When we go to church, we are not going to meet G_d. We, each of us who are re-born into belief in Christ, are His Mystical Body. We are the physical expression of a Real Person Who is far more real than we can begin to imagine.

So, when those who are in Christ are called “The Church,” we are exactly that. The location where we go to worship is not to bring us closer to G_d. It is to bring us to a place where we can begin to see who we really are. We are the very hands and feet of our Blessed Savior – being drawn together in our communion with Him – until, One Day, we will be like Him, and drawn into the Divine Life in a tangible and eternally visible way.

So, are you feeling like you are not part of a church during this period of separation wrought by a virus? The sensation is understandable. But, it could not be further from the truth. You, beloved, are the Church. You, beloved are the mystical body that survives quite well, apart from the beauty of a sanctuary.

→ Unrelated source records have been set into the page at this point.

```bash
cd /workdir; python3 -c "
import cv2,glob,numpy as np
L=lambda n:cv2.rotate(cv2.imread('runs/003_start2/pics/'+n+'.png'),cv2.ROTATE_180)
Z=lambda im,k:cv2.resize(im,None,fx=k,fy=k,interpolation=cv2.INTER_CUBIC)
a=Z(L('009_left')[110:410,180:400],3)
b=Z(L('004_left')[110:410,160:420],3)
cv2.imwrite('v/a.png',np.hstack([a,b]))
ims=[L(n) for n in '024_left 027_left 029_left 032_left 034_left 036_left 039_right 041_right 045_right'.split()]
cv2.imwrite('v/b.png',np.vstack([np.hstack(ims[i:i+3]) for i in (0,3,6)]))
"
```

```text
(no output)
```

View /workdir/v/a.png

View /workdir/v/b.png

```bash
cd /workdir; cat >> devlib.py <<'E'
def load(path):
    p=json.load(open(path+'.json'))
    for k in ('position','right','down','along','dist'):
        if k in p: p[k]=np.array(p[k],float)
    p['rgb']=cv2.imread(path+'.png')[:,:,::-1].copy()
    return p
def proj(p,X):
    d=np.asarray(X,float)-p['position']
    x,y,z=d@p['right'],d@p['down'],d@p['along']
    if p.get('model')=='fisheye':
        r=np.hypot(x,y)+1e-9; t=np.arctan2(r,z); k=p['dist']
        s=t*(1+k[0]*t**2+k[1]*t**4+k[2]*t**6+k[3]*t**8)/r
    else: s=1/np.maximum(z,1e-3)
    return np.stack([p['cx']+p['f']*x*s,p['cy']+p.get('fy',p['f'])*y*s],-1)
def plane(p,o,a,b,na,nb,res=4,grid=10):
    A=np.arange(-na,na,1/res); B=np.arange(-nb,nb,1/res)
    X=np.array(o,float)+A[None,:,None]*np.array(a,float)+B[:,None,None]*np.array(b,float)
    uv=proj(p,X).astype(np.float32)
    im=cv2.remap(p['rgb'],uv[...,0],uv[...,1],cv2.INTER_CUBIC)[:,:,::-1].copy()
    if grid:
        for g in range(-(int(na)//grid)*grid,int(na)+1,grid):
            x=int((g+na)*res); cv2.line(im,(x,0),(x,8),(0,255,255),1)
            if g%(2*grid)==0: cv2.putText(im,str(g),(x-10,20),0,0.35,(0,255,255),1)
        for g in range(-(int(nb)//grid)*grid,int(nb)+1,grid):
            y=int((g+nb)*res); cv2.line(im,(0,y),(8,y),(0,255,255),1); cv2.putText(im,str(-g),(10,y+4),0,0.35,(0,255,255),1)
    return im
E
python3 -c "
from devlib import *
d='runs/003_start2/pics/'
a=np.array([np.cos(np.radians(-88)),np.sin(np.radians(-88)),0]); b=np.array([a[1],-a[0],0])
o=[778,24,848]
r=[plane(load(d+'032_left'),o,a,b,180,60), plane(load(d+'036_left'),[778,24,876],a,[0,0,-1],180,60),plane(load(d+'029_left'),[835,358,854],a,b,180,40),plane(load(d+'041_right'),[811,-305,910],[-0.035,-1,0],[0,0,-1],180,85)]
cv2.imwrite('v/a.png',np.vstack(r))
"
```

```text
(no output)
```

Tonight is your night. Change your perspective. You are not alone. The Chief Cornerstone has already laid you into a Body that can never be separated from Him… Because it is Him.

The people who keep on asking if they can’t lead a decent life without Christ, don’t know what life is about; if they did they would know that ‘a decent life’ is mere machinery compared with the thing we men are really made for. Morality is indispensable: but the Divine Life, which gives itself to us and which calls us to be gods, intends for us something in which morality will be swallowed up. We are to be re-made. All the rabbit in us is to disappear – the worried, conscientious, ethical rabbit as well as the cowardly and sensual rabbit. We shall bleed and squeal as the handfuls of fur come out; and then, surprisingly, we shall find underneath it all a thing we have never yet imagined: a real Man, an ageless god, a son of God, strong, radiant, wise, beautiful, and drenched in joy.